Wednesday, April 28, 2010

“Liminal”: A Theater Thesis Success

Attention anyone who has not yet seen “Liminal,” Pilar Castro Kiltz’s senior thesis production: you are missing out. Today, Wednesday, you have one last chance to get to the Matthews Acting Studio at 185 Nassau Street for this phenomenal, unique piece of theater.

If you’ve seen the posters for this production, you know that “Liminal” is somehow related to doorframes. If this is too vague for you, let me explain.
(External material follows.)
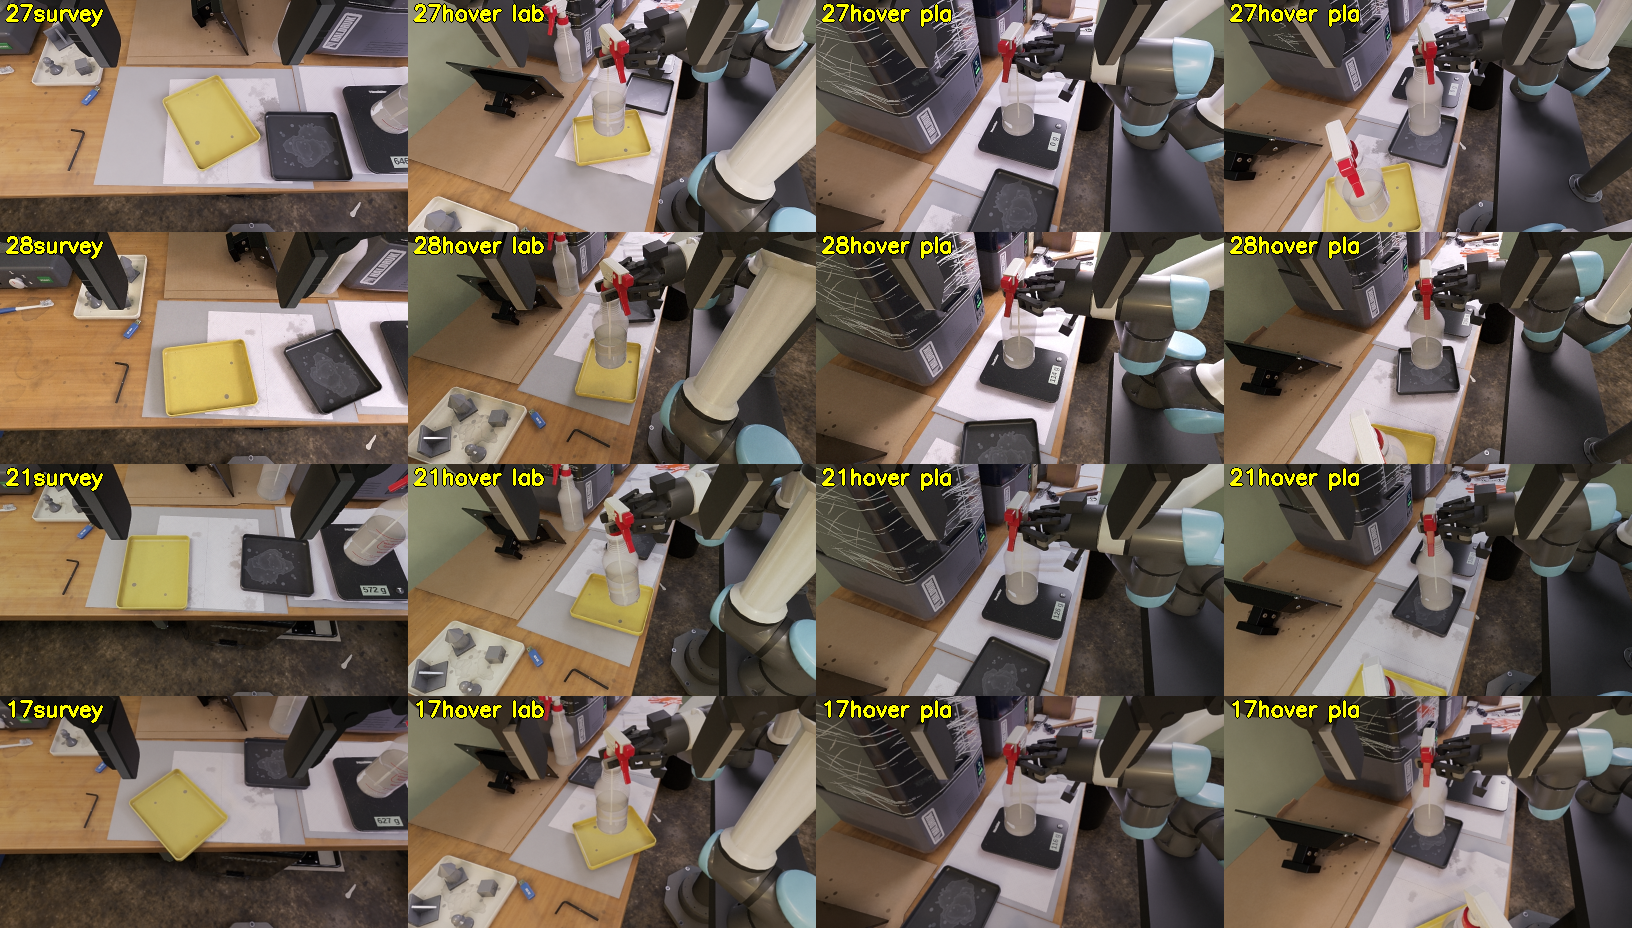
In the beginning of the show, a voice from above gives the Wikipedia definition of liminality, “a state characterized by ambiguity, openness, and indeterminacy.” Kiltz uses this concept to illustrate the influential and transitory events that we all experience in one way or another as we grow up. Physically, Kiltz represents these transitions by having her actors walk through five colored doorframes at key points in the show. Warning: these moments, along with many others, are likely to give you chills.

In the production, Kiltz’s actors tackle a myriad of issues, from losing one’s belief in Santa Claus to teen suicide and manipulative relationships. A treatment of these matters has the potential to come across as hackneyed, but Kiltz presents her concept in a unique and incredibly compelling manner. As a work of tanztheater, “Liminal” makes use of many artistic media, with a transparent reference to reality. Here, genuine dance is intertwined with storytelling, and the actors often speak to the audience directly. They will let you in on everything, from moving out of a childhood home to experiencing the psychological repercussions of divorce. You must be willing to follow the actors, because you never know what type of narrative will be thrown your way. But if you trust them, you are in for an extraordinary journey.

A great part of what makes “Liminal” so successful is the fantastic cast that Kiltz assembled. The fifteen actors not only act, but also dance, play music, and sing – all at the highest level. They are dressed in black for the majority of the show, but each stands out in his or her own way. These costumes, as well as the minimalist set and distinctive lighting, are completely effective.

I think I’ve made this clear, but in sum, I truly was blown away by “Liminal.” It was one of the best productions I’ve seen at Princeton, and because of its short length – less than 1.5 hours – it is totally seeable on a weekday night. As I said, you have one last chance to make it to the theater. Go!

5 paws

Pros: Concept carried out in a unique and incredibly compelling manner, extremely talented cast

Cons: Only one more performance left!

“Liminal” closes today, Wednesday, April 28 at 8 p.m. in the Matthews Acting Studio at 185 Nassau Street.

- Meghan Todt ‘11

3 comments:

MyFlipCam said...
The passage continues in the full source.